Third, the talk of the BJP losing its way, being leaderless, lost in factionalism, the Congress basking in the afterglow of five years in government led by a decent man, etc are all a mirror image of what appeared five years ago. We know what happened then.

This picture leaves the President, the Congress apparatchik handpicked for just such an eventuality, in a quandary: precedent demands that she call the largest single party first, which in this case would be the BJP. The opportunist seats from the “Allies” and “Others” (except the Left) would then gravitate towards the BJP. If the Congress is in the pole position, it would attract these same birds of passage, and possibly even the Left. The President might throw the precedent out of the window and call the head of the largest pre-poll alliance first. Depending on how this is interpreted, it could be either! Or she might just wait until someone comes up with a list of all the “bought” horses adding up to the magic number of 273.
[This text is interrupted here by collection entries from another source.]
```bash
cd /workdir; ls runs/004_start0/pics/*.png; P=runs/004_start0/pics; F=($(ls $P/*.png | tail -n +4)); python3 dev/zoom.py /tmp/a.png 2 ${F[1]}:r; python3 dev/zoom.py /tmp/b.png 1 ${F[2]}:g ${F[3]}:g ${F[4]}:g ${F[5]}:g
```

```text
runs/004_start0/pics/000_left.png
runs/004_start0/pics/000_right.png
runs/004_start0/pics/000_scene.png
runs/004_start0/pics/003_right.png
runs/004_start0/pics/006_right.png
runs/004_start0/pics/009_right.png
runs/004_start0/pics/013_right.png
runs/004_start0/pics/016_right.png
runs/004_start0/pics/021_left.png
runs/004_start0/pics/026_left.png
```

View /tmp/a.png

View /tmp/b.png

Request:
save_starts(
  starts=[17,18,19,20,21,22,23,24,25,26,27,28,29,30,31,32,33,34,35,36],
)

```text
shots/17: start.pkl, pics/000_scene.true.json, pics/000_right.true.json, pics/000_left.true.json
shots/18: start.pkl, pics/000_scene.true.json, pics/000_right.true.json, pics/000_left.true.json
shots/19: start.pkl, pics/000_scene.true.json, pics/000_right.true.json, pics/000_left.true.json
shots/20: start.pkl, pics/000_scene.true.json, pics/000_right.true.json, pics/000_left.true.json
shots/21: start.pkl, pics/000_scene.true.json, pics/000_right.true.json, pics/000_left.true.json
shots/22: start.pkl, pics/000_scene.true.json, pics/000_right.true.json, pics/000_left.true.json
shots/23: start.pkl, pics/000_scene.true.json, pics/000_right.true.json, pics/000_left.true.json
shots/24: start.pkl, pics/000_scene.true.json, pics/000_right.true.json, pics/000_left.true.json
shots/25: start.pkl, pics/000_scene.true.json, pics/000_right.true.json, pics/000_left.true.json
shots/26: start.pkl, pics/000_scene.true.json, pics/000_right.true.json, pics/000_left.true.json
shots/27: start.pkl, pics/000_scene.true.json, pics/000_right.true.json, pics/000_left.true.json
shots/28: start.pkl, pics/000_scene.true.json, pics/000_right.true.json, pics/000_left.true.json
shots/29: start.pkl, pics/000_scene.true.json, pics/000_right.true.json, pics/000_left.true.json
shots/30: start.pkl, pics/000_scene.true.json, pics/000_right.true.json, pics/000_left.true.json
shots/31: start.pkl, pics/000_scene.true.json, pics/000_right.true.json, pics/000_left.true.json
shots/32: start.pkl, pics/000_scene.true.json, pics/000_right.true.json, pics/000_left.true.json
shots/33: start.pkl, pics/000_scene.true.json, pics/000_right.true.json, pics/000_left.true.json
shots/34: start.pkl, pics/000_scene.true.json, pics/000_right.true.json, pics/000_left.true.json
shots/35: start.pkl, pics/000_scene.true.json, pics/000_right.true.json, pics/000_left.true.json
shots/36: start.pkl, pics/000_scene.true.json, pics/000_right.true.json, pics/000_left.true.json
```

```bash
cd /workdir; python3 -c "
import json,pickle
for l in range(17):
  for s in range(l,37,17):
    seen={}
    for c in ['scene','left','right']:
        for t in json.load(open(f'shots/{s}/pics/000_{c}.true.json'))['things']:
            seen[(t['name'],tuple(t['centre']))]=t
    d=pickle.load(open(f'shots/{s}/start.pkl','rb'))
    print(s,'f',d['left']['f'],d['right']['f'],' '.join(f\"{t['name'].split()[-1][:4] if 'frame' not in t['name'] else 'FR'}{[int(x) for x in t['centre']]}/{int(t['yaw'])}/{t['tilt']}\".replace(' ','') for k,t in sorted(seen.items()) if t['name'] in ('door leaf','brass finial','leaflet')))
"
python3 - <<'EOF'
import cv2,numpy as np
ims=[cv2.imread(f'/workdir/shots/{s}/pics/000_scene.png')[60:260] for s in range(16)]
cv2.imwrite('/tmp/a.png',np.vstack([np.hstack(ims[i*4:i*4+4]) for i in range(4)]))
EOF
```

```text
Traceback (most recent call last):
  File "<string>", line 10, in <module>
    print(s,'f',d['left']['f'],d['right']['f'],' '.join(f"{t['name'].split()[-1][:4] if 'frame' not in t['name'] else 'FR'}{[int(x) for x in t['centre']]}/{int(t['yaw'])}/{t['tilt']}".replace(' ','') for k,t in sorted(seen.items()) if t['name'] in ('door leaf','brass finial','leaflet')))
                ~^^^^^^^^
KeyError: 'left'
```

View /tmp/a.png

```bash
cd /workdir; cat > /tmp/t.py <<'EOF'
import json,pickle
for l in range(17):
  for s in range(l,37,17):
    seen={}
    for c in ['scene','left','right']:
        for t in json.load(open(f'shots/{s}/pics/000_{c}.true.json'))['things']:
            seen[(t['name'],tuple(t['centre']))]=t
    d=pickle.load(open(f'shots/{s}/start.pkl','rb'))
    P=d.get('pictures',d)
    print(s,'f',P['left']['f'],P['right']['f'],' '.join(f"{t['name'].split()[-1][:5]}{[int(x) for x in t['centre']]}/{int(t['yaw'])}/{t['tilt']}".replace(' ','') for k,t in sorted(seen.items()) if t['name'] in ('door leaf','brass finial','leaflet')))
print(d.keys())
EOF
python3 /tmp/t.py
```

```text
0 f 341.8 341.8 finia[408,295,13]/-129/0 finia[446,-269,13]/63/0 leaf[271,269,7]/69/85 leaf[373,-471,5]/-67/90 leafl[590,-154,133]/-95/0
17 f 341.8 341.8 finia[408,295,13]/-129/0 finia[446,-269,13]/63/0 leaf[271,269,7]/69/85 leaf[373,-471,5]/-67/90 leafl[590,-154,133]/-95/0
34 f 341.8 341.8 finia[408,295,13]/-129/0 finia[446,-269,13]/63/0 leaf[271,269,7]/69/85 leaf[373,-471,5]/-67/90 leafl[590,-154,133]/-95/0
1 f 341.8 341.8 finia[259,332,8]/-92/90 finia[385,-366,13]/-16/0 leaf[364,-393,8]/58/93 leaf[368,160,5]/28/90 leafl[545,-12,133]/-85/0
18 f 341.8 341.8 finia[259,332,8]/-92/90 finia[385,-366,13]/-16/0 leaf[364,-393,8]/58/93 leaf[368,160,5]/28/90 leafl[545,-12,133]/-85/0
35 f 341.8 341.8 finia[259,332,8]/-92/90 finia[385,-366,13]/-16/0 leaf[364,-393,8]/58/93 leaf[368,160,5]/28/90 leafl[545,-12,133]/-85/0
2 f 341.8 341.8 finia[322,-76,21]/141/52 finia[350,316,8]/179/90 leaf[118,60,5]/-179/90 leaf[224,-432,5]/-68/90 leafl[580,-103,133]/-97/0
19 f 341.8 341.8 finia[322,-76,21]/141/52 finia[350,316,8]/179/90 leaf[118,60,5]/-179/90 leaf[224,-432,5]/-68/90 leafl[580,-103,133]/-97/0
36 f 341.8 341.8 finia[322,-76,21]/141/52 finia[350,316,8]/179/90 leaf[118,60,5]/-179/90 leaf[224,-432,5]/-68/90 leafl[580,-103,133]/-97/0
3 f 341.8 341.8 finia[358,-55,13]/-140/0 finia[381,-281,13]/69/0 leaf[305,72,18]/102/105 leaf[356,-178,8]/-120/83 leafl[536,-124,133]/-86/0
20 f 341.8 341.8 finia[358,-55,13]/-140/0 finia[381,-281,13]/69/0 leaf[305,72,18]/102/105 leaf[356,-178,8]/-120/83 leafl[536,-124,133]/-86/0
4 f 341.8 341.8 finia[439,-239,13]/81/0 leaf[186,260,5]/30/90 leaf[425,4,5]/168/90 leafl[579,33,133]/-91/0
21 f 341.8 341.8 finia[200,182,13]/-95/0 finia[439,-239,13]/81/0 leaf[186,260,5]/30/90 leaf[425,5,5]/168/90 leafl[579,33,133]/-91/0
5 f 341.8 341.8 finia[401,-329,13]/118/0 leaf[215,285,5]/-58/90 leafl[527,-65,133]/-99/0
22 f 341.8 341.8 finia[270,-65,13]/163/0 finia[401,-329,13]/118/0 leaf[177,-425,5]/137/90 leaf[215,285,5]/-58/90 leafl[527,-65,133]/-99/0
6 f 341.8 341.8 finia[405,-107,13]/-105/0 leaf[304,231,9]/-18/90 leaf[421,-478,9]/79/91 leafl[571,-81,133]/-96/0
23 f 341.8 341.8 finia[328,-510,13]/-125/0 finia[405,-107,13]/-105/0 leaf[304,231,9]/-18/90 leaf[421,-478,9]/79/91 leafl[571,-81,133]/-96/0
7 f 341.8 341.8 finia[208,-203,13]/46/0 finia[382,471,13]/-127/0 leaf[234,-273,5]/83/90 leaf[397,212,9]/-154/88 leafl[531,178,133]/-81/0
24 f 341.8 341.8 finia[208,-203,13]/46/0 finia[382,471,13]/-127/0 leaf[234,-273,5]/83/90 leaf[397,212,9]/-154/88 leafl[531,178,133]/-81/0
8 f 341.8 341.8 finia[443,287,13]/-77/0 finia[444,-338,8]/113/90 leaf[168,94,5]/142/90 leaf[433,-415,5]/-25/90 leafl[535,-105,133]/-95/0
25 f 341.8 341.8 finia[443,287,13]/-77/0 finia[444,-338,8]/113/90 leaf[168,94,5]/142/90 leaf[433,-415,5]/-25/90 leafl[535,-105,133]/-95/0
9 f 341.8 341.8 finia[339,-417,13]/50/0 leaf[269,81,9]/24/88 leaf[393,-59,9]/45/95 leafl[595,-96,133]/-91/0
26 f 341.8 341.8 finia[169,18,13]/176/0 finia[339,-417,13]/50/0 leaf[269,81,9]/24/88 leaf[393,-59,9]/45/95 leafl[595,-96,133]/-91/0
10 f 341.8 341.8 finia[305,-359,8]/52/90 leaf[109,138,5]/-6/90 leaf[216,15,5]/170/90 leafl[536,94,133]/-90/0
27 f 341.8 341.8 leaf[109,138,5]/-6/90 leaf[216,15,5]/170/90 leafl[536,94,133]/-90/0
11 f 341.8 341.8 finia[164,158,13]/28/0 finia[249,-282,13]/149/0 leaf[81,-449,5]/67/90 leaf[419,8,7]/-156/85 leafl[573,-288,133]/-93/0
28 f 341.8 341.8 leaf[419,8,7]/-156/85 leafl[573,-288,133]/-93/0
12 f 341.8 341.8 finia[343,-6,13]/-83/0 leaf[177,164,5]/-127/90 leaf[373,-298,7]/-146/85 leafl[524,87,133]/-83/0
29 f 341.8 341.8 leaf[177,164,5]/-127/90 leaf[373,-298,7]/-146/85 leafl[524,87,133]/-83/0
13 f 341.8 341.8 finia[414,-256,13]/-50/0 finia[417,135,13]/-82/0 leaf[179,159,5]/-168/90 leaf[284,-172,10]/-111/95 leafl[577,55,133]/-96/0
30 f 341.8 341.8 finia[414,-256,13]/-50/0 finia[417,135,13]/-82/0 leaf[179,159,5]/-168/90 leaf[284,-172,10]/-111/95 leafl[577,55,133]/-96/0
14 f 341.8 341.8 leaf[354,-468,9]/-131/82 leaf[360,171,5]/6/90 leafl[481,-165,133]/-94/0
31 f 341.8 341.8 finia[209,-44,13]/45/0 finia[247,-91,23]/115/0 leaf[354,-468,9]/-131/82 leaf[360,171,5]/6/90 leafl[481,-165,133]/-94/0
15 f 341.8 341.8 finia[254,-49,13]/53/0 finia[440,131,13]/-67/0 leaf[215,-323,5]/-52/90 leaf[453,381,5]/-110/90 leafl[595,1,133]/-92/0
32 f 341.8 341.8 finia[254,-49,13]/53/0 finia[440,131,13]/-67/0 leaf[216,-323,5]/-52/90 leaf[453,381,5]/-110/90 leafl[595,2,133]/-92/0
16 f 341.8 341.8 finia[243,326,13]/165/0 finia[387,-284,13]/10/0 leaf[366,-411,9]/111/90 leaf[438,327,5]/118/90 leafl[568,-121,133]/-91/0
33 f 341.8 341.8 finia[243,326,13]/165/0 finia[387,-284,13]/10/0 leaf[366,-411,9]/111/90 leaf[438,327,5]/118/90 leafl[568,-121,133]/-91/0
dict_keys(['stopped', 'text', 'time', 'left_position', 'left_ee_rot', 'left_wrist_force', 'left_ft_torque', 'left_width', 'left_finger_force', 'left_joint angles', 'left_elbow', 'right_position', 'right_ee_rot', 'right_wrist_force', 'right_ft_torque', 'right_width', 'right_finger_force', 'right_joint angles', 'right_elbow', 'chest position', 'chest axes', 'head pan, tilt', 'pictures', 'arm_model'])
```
Arun Nehru says that whoever gets the support of a majority of the 120 seats from UP and Bihar will be in power, which political assessment should be acceptable. By every account, Mayawati will get 35-plus seats from UP. That leaves only 85 seats for the others. No single party or combination will get 60 of these. It is also unlikely that the RJD/LJP/SP combo and the Congress would get 60 seats between them, because that would leave the JD(U)/BJP and RLD/BJP 25 seats or less in the two states. This would become even more difficult if Mayawati crosses 40 seats in UP, which is more likely than any other possibility giving any other formation(s) 60 seats.

Therefore, the only way anyone could command the support of the majority of UP/Bihar MPs is if Mayawati goes with them. This is even more worrisome than the prospect of her becoming the Prime Minister, because in this very likely and probable scenario, she will enjoy immense power including veto on most crucial aspects without any responsibility or answerability, surpassing Sonia Gandhi’s position between 2004 and 2009.

This is likely to be further worsened by the imminent prospect of the same combination having to woo the Empress of Poes Garden as well. Two extra-constitutional and entirely autocratic power centres for the price of one (barely worth the name) government!

Should we cry for our benighted country?